NEW YORK (TheStreet) -- China funds have been rallying. During the past three months, the average China fund returned 12.1%, according to Morningstar. Investors have taken notice of the strengthening environment, putting $2 billion into iShares FTSE China 25 Index ETF FXI this year.
Positive economic news has been spurring the market gains, says Morningstar analyst Patricia Oey. Retail sales in China have been climbing, growing at an annual rate of 14.5% in October. After slowing for months, industrial production growth has stabilized at a healthy annual rate of 9%.
Economists say the improving picture may be connected to a temporary increase in infrastructure spending this year. The government mandated the stimulus to strengthen the economy at a time when a new leadership team is about to take office.
Still, the data have helped to mute fears that the country could sink badly and face what economists call a "hard landing."
Bulls say the China rally can continue. After struggling in recent years, Chinese stocks sell at modest prices. The FTSE China 25 Index only has a price-earnings ratio of 8.5, compared to a figure of 14 for the S&P 500.
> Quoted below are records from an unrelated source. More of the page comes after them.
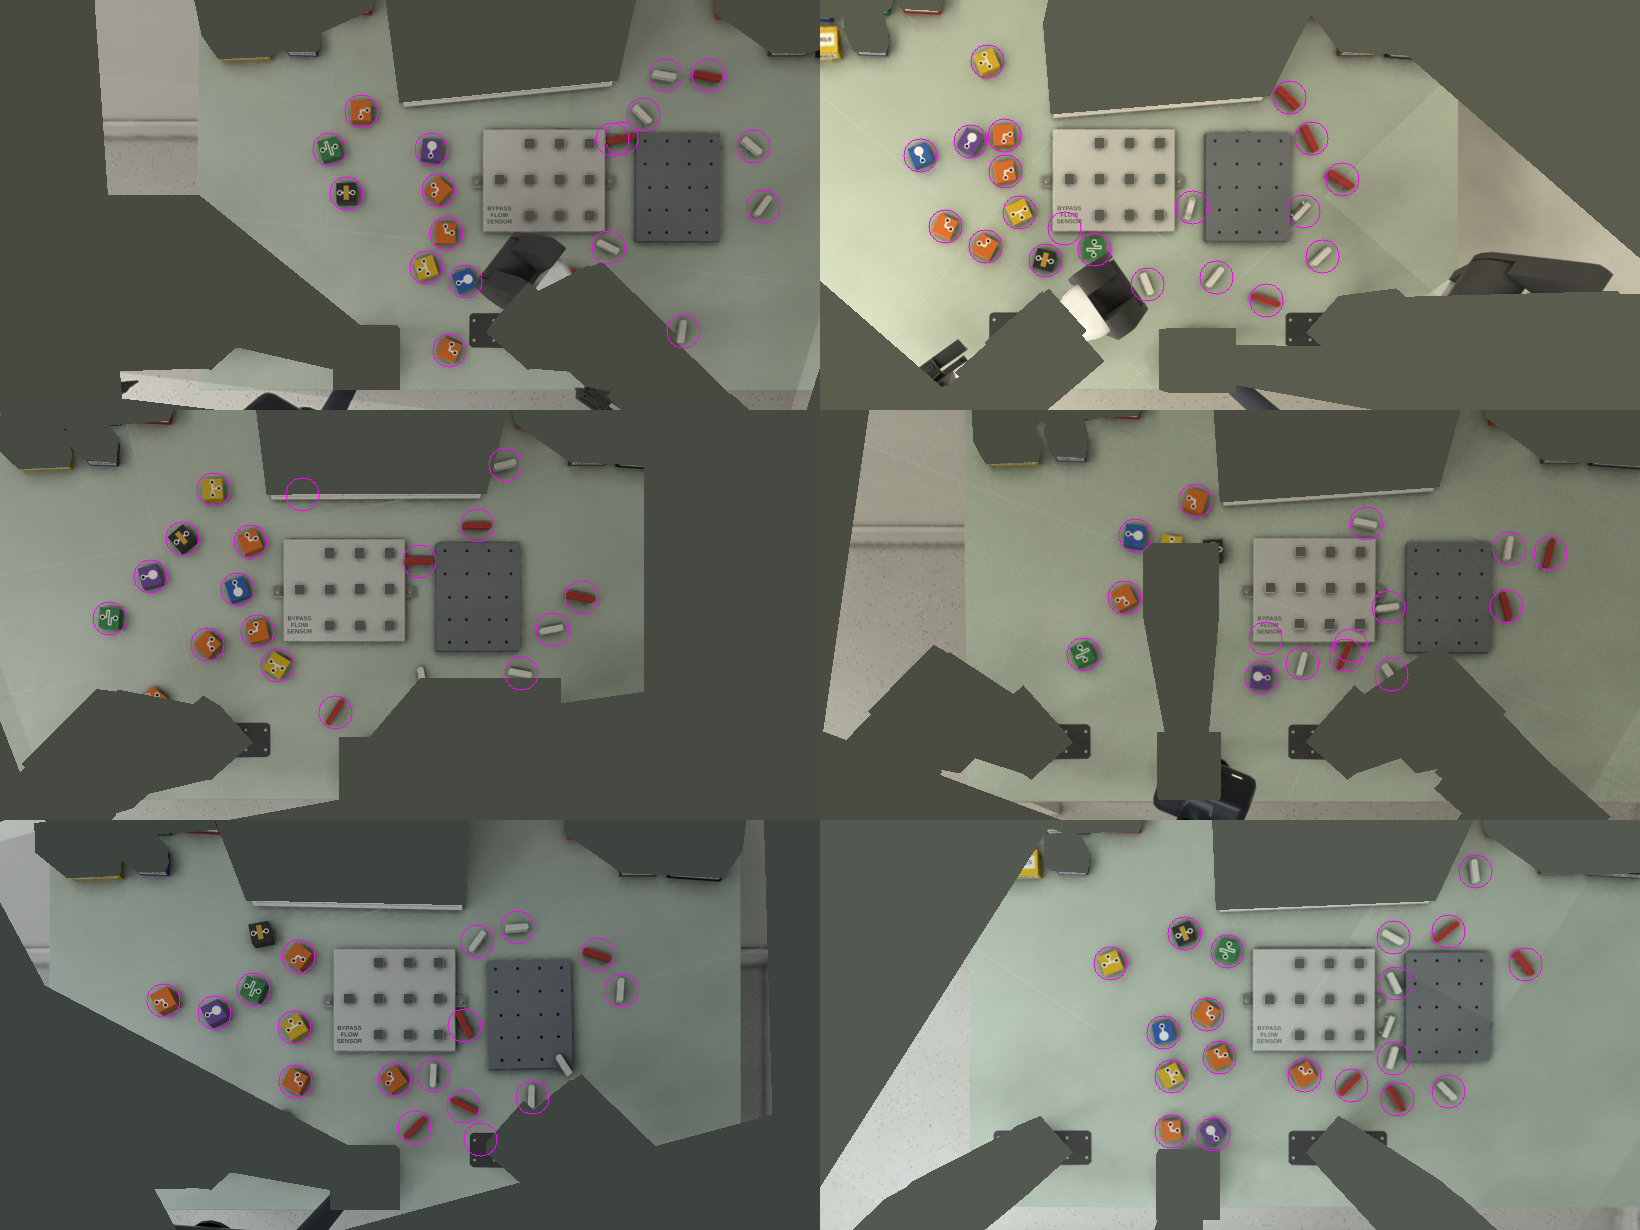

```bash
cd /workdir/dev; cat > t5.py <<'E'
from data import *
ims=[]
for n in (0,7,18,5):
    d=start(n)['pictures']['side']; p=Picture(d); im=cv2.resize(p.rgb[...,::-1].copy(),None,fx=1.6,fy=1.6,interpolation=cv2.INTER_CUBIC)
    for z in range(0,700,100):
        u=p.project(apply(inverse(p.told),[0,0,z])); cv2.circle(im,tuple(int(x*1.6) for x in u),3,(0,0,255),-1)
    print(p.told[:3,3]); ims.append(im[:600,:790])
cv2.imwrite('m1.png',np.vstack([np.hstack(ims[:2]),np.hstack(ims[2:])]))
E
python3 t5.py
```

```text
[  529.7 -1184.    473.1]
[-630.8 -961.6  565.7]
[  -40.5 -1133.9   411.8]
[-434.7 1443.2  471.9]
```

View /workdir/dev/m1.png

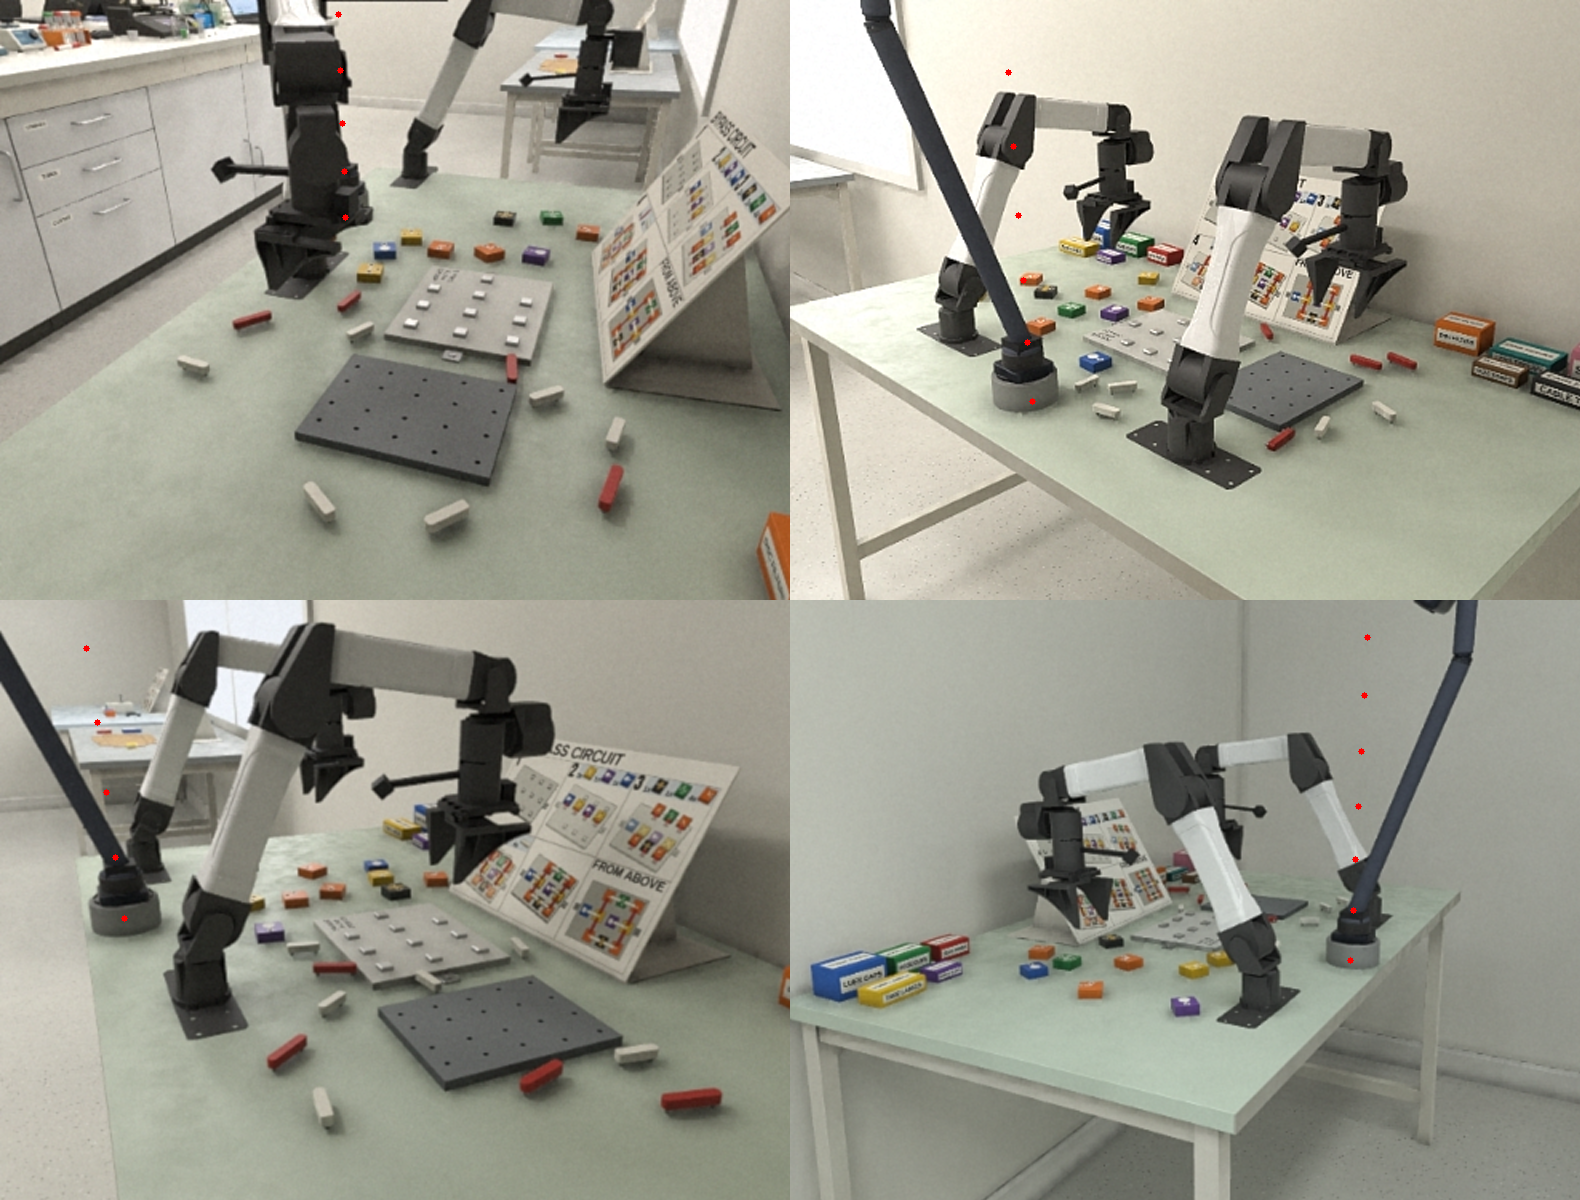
While the iShares fund is the largest China ETF, it presents considerable risks. The problem is the ETF has 58% of its assets in financials. Big holdings include China Construction Bank and Industrial and Commercial Bank of China. If China's banks ever sink, the fund would collapse.
Bears note that the financial sector faces substantial challenges. Many of the largest holdings in the ETF are state-owned banks. To stimulate the economy in recent years, the central government pressured banks to take on debt and assist borrowers that were not creditworthy. Now, the heavily indebted banks are faced with many loans that may never be repaid.
To obtain more diversification, consider pairing iShares FTSE China 25 with WisdomTree China Dividend ex-Financials CHXF . The WisdomTree fund is broadly diversified with 13% of assets in consumer staples, 24% in energy, and 15% in telecommunications. By putting half of your stake in each of the two funds, you would have 29% of the assets in financials, a reasonable allocation.
The WisdomTree fund uses a careful weighting system to insure diversification. The portfolio always includes assets in nine sectors, and no one sector can account for more than 25% of assets. No one stock can account for more than 10% of assets.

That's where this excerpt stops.